Except for the parts produced using the standard mold, which already have the final shape of tensile specimens, the other parts are machined to produce tensile specimens. Their shape differs slightly because there is not enough material available to make bars of the same size. However, the dimensions of these specimens comply with the ASTM E8-04 standard. Tensile tests (ASTM B557120) were performed using a 100 kN MTS servo-hydraulic system. The strain rate used was 8.3 × 10−4 s−1. An attachable extensometer (strain gauge was used to measure the deformation that takes place in the samples during the test, and the data acquisition system attached to the machine converts it to an accurate measure of the percentage elongation. The stress required for rupture (UTS), the elastic limit (YS), and the percentage of deformation (% Elongation) were the measured parameters. Brinell hardness tests were performed according to ASTM E10121, 10 mm ball, 500 kg load for 30 s. The indentations were made on the tensile specimens machined to create two parallel surfaces. Six prints were taken per sample.
In addition to optical metallographic analyses and mechanical tests, samples were subjected to other analyses: scanning electron microscopy (SEM), wavelength dispersive spectrometry (WDS), energy dispersive spectrometry (EDS), electron probe microanalysis (EPMA), and radiography. These analyses allow for the evaluation of the phases present in the samples, their chemical composition, as well as a visualization of the porosity inside them. Scanning electron microscopy is a powerful technique for observing samples. It is mainly based on the detection of backscattered electrons emerging from the surface under the impact of a very fine beam of primary electrons that scans the observed surface and allows images to be obtained with a resolving power often less than 5 nm and a large depth of field.
An electron probe microanalyzer operates by reducing an electron source by two or three magnetic lenses. The electrons strike the sample to be analyzed with an impact energy that can vary from a few hundred eV to 50 keV. The X-rays emitted by the sample under the impact of the electrons are analyzed using X-ray spectrometers that can be of the WDS (wavelength dispersion) or EDS (energy dispersion) type. The system generally uses the transition lines to the K electronic level, because these are the lines that separate most effectively. The excitation mode of the atoms makes it possible to draw up a chemical map of the sample. Selected samples were examined using transmission electron microscopy to investigate the coherency of the precipitates with the matrix. The FEI Tecnai G2 F20 electron microscope (Hillsboro, OR, USA),employed is equipped with an advanced control system, which permits the integration of an EDAX™ chemical analysis system, scanning transmission electron microscopy (STEM), and electron energy loss spectroscopy (EELS). The microscope was operated at an accelerating voltage of 200 kV—Figure 2f. Figure 3 summarizes the main outlines of the adopted work plan.

3. Results and Discussion

The mechanical properties of a casting are a reflection of its quality. There are several tests that can be used to assess the performance of alloys, the most common of which are undoubtedly the tensile test and the hardness test. The quality index is not a mechanical test to assess the performance of alloys, but rather a tool that uses the results from other mechanical tests and mathematical equations to assess the quality of alloys.
The secondary dendrite arm spacing (SDAS) for samples from the lost foam process varies depending on the location of the sample taken or the wall thickness. The specimens used for the tests all come from the same location (cylinder head bolt seat), and the section size is also identical. The average value of the SDAS measured for this location is 68 µm, which is relatively high and suggests lower mechanical properties.

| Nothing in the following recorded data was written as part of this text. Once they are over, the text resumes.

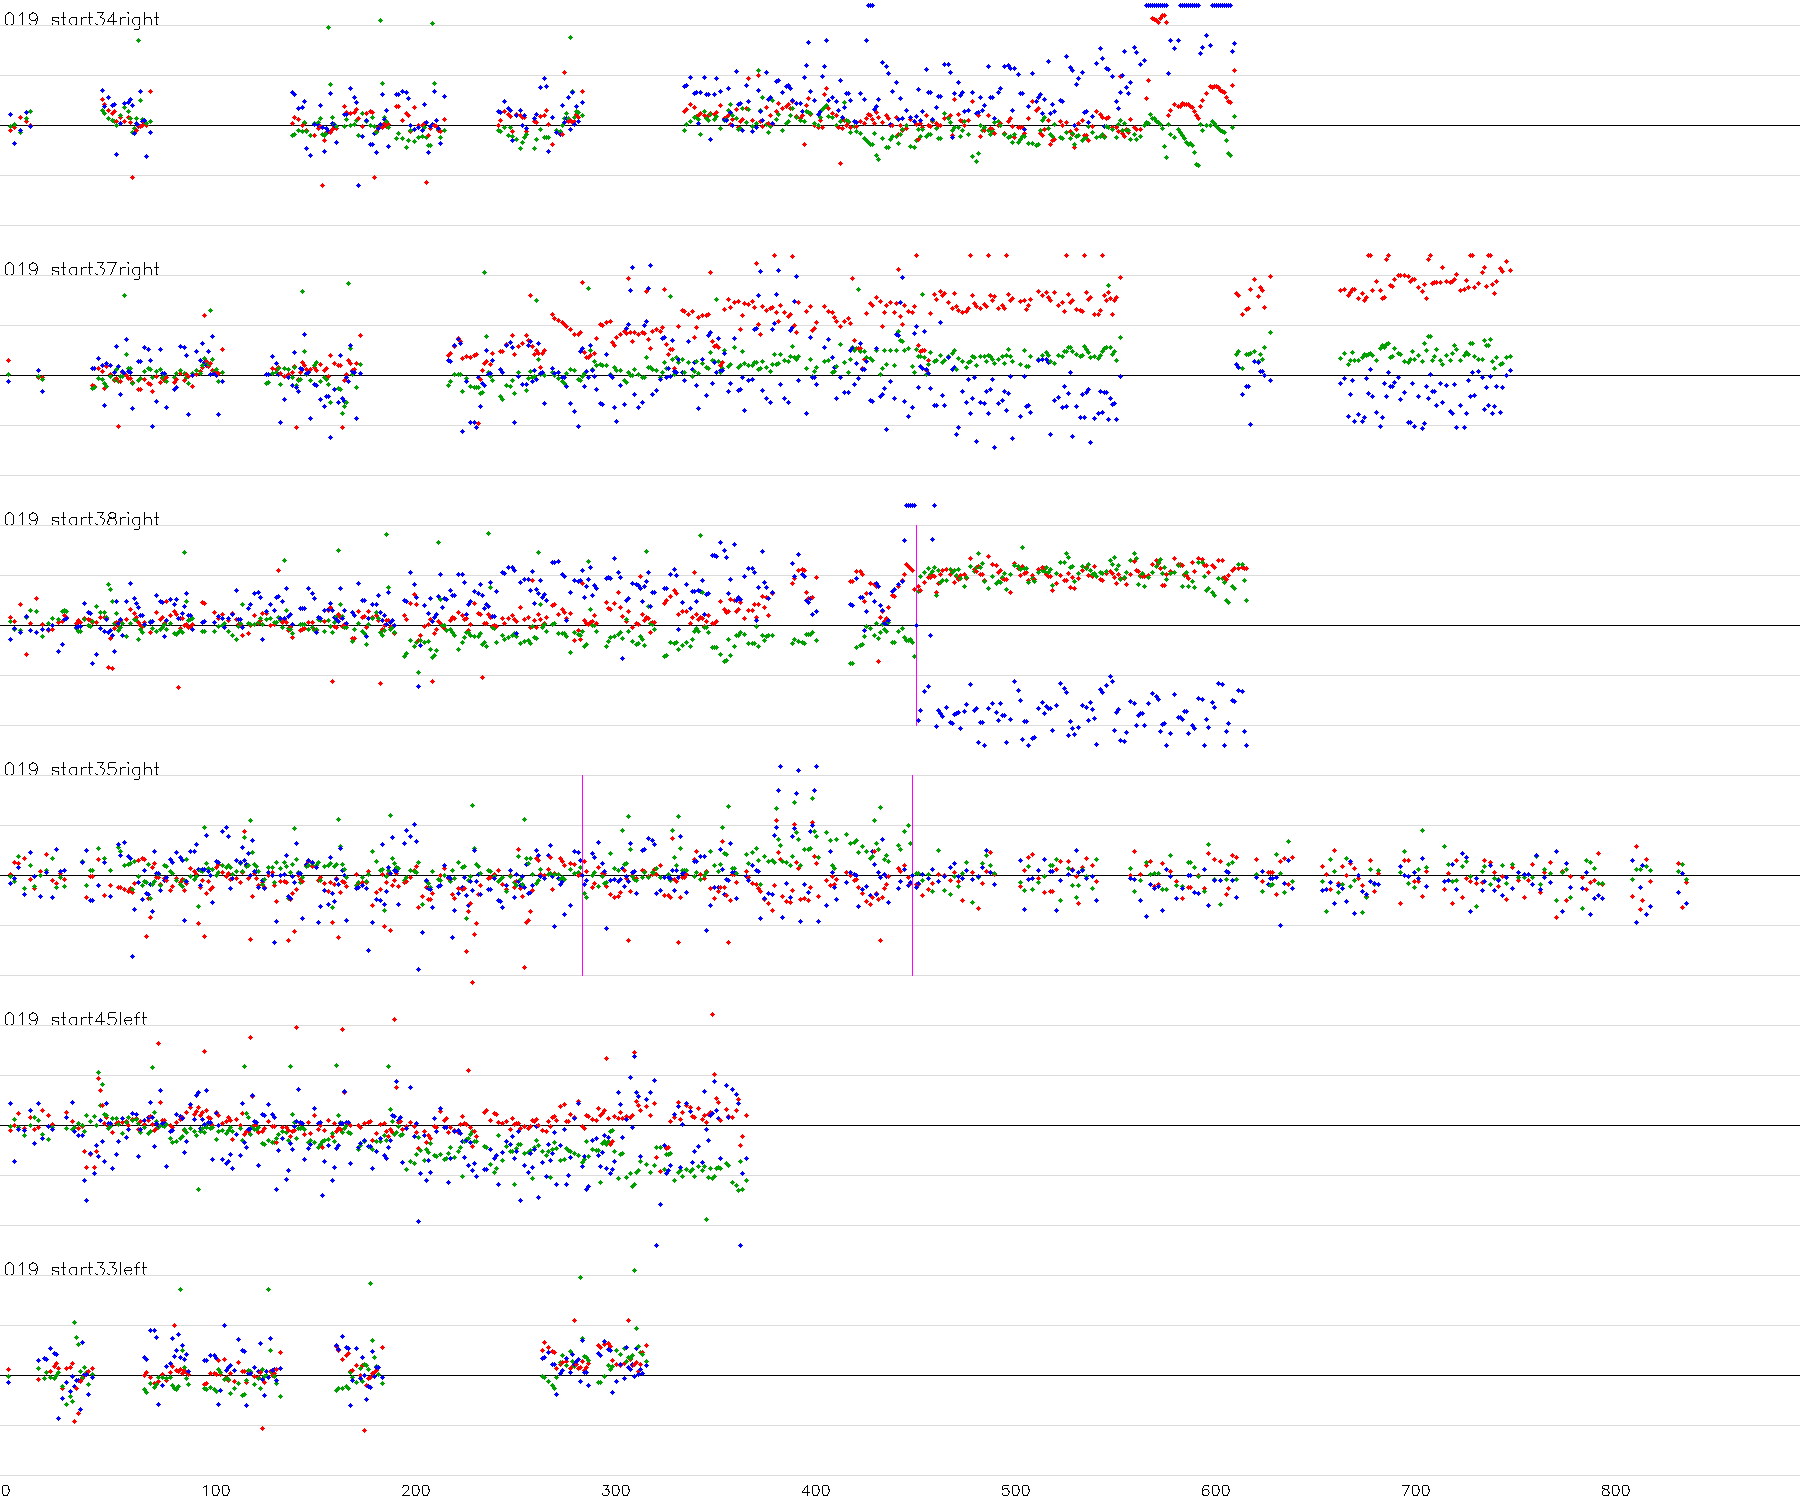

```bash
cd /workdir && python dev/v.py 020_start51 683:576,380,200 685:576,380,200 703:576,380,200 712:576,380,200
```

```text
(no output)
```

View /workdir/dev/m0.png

3.1. Effect of Alloy Composition

It has been shown that, at the microstructural level, alloys 356 and 357 respond to liquid metal treatments in almost the same way; the differences observed between these two alloys are negligible, with a few exceptions, such as the formation of Mg2Si. However, this small difference has a major impact on the mechanical properties of the samples from these alloys produced using the lost foam process. The samples used to perform the hardness tests were also taken from the seat of the cylinder head bolts. The variation in hardness within the same alloy, whether 356 or 357, is negligible. Regardless of the condition used, the average hardness value remains approximately the same, 88 BHN for alloy 356 and 103 BHN for alloy 357 (Figure 4), which represents an improvement of almost 17%. The addition of boron, strontium, or hydrogen has no significant effect on the hardness value. Moreover, statistical analysis supports this hypothesis, which makes the nature of the alloy, by itself, responsible for the hardness of the samples.
Metallographic examination demonstrated the presence of Mg2Si phase particles for alloys 356 and 357. The precipitation of this phase during T6 heat treatment is responsible for the hardening of the alloys. Since the magnesium concentration of alloy 357 is twice as high as that of alloy 356, the amount of Mg2Si phase particles is higher. This results in a more pronounced improvement in hardness for alloy 357 compared to alloy 356. The precipitation sequence of these particles begins with the formation of GP zones followed by the metastable β′ phase (Mg2Si) and, finally, the equilibrium β phase (Mg2Si). The GP zones are needles oriented in the {001} direction; moreover, β′ and β show a similar orientation.
In order to follow on the above-mentioned precipitation sequences, some samples were re-solutionized, quenched, and aged at 155 °C, 170 °C, and 190 °C for 4 h each, followed by air-cooling. The samples were examined using HR-STEM, operating at an accelerating voltage of 200 kV. Hardness was measured using a microhardness tester (100 g).
Figure 4b shows a TEM bright field image revealing the precipitation of GP zones surrounded by high contrast of the aluminum matrix. In this case, the electron diffraction pattern shows un-identified scattered spots. However, in Figure 4c, a high-resolution image corresponding to Figure 4b, displaying a full coherency between the precipitates and matrix–interplanar directions of both the matrix and precipitate are the same. When increasing the aging temperature to 170 °C, the bright field shown in Figure 4d exhibits fine dispersed round particles. With further increases in the aging temperature (present T6 temper), the microstructure reveals a significant coarsening of the precipitated particles with an electron zone axis close to [112] direction, Figure 4e.
Figure 5, Figure 6 and Figure 7 show the results obtained during tensile tests for samples of alloy 356 produced using the lost foam process. The average value of the ultimate tensile strength is 262 MPa, while that of the yield strength is 207 MPa. Despite a relatively high SDAS, these values remain excellent compared to the standard results (SDAS 25 µm), which are 262 and 185 MPa, respectively. The major difference appears at the level of ductility, which seems to be greatly affected by the lost foam process. The average value of ductility observed for samples of alloy 356 produced using the lost foam process is 2.8% compared to 5%, a value normally measured in standardized samples.
The behavior of alloy 357 is different from that of alloy 356, since the same precipitated particles, i.e., Mg2Si, responsible for the increase in hardness of the samples of alloy 357 are also responsible for the improvements in their tensile mechanical properties. Figure 6 shows that the values of the ultimate tensile strength for alloy 357 are 273 MPa, an improvement of 4% compared to alloy 356. The improvement in the mechanical properties becomes clearly evident for the yield strength, which amounts to 256 MPa, which represents an increase of 24% compared to alloy 356. The formation of particles of the Mg2Si phase has a direct consequence, especially after the application of the T6 type heat treatment, in hardening of the alloys, which leads, however, to a decrease in ductility. Samples of alloy 357 behave similarly, which explains the ductility values depicted in Figure 7.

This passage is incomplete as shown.